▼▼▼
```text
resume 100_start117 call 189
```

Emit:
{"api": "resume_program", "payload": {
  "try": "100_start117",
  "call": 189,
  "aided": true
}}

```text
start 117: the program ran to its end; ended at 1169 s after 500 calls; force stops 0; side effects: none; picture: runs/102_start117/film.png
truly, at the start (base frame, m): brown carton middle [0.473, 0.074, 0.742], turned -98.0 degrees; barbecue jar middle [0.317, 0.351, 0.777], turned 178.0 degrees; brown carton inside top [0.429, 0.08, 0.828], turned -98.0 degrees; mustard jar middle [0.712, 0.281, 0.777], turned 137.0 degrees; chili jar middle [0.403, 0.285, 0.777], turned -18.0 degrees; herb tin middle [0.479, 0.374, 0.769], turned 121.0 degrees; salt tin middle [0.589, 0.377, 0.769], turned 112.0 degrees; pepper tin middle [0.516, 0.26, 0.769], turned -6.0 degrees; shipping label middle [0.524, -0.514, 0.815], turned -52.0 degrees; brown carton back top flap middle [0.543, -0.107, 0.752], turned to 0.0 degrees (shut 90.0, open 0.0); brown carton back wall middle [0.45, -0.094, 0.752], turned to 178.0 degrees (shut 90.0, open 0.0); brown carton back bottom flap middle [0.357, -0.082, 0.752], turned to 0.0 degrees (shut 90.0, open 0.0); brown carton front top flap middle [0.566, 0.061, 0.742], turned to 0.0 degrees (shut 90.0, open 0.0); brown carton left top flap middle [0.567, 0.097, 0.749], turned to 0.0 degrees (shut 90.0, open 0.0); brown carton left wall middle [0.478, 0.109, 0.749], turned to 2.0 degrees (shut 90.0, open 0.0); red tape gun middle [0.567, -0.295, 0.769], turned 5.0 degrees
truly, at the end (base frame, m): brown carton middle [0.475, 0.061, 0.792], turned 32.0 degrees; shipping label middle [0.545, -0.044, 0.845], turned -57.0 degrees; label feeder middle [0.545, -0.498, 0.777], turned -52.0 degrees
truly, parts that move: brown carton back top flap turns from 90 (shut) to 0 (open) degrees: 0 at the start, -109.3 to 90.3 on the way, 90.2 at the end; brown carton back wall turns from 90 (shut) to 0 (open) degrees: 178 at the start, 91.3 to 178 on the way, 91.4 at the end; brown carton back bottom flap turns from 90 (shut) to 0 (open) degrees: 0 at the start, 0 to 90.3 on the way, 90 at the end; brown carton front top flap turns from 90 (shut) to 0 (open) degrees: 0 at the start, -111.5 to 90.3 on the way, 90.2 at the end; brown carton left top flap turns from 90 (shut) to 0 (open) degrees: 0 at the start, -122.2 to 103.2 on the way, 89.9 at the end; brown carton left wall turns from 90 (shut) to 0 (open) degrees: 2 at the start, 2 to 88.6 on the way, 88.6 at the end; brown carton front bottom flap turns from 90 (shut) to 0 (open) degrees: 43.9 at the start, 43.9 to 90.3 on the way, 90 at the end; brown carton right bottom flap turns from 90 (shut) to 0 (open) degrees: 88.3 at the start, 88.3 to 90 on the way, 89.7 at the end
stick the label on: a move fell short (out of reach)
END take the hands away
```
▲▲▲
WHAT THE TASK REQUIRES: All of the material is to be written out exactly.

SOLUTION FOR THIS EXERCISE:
```text
resume 100_start117 call 189
```

Emit:
{"api": "resume_program", "payload": {
  "try": "100_start117",
  "call": 189,
  "aided": true
}}

```text
start 117: the program ran to its end; ended at 1169 s after 500 calls; force stops 0; side effects: none; picture: runs/102_start117/film.png
truly, at the start (base frame, m): brown carton middle [0.473, 0.074, 0.742], turned -98.0 degrees; barbecue jar middle [0.317, 0.351, 0.777], turned 178.0 degrees; brown carton inside top [0.429, 0.08, 0.828], turned -98.0 degrees; mustard jar middle [0.712, 0.281, 0.777], turned 137.0 degrees; chili jar middle [0.403, 0.285, 0.777], turned -18.0 degrees; herb tin middle [0.479, 0.374, 0.769], turned 121.0 degrees; salt tin middle [0.589, 0.377, 0.769], turned 112.0 degrees; pepper tin middle [0.516, 0.26, 0.769], turned -6.0 degrees; shipping label middle [0.524, -0.514, 0.815], turned -52.0 degrees; brown carton back top flap middle [0.543, -0.107, 0.752], turned to 0.0 degrees (shut 90.0, open 0.0); brown carton back wall middle [0.45, -0.094, 0.752], turned to 178.0 degrees (shut 90.0, open 0.0); brown carton back bottom flap middle [0.357, -0.082, 0.752], turned to 0.0 degrees (shut 90.0, open 0.0); brown carton front top flap middle [0.566, 0.061, 0.742], turned to 0.0 degrees (shut 90.0, open 0.0); brown carton left top flap middle [0.567, 0.097, 0.749], turned to 0.0 degrees (shut 90.0, open 0.0); brown carton left wall middle [0.478, 0.109, 0.749], turned to 2.0 degrees (shut 90.0, open 0.0); red tape gun middle [0.567, -0.295, 0.769], turned 5.0 degrees
truly, at the end (base frame, m): brown carton middle [0.475, 0.061, 0.792], turned 32.0 degrees; shipping label middle [0.545, -0.044, 0.845], turned -57.0 degrees; label feeder middle [0.545, -0.498, 0.777], turned -52.0 degrees
truly, parts that move: brown carton back top flap turns from 90 (shut) to 0 (open) degrees: 0 at the start, -109.3 to 90.3 on the way, 90.2 at the end; brown carton back wall turns from 90 (shut) to 0 (open) degrees: 178 at the start, 91.3 to 178 on the way, 91.4 at the end; brown carton back bottom flap turns from 90 (shut) to 0 (open) degrees: 0 at the start, 0 to 90.3 on the way, 90 at the end; brown carton front top flap turns from 90 (shut) to 0 (open) degrees: 0 at the start, -111.5 to 90.3 on the way, 90.2 at the end; brown carton left top flap turns from 90 (shut) to 0 (open) degrees: 0 at the start, -122.2 to 103.2 on the way, 89.9 at the end; brown carton left wall turns from 90 (shut) to 0 (open) degrees: 2 at the start, 2 to 88.6 on the way, 88.6 at the end; brown carton front bottom flap turns from 90 (shut) to 0 (open) degrees: 43.9 at the start, 43.9 to 90.3 on the way, 90 at the end; brown carton right bottom flap turns from 90 (shut) to 0 (open) degrees: 88.3 at the start, 88.3 to 90 on the way, 89.7 at the end
stick the label on: a move fell short (out of reach)
END take the hands away
```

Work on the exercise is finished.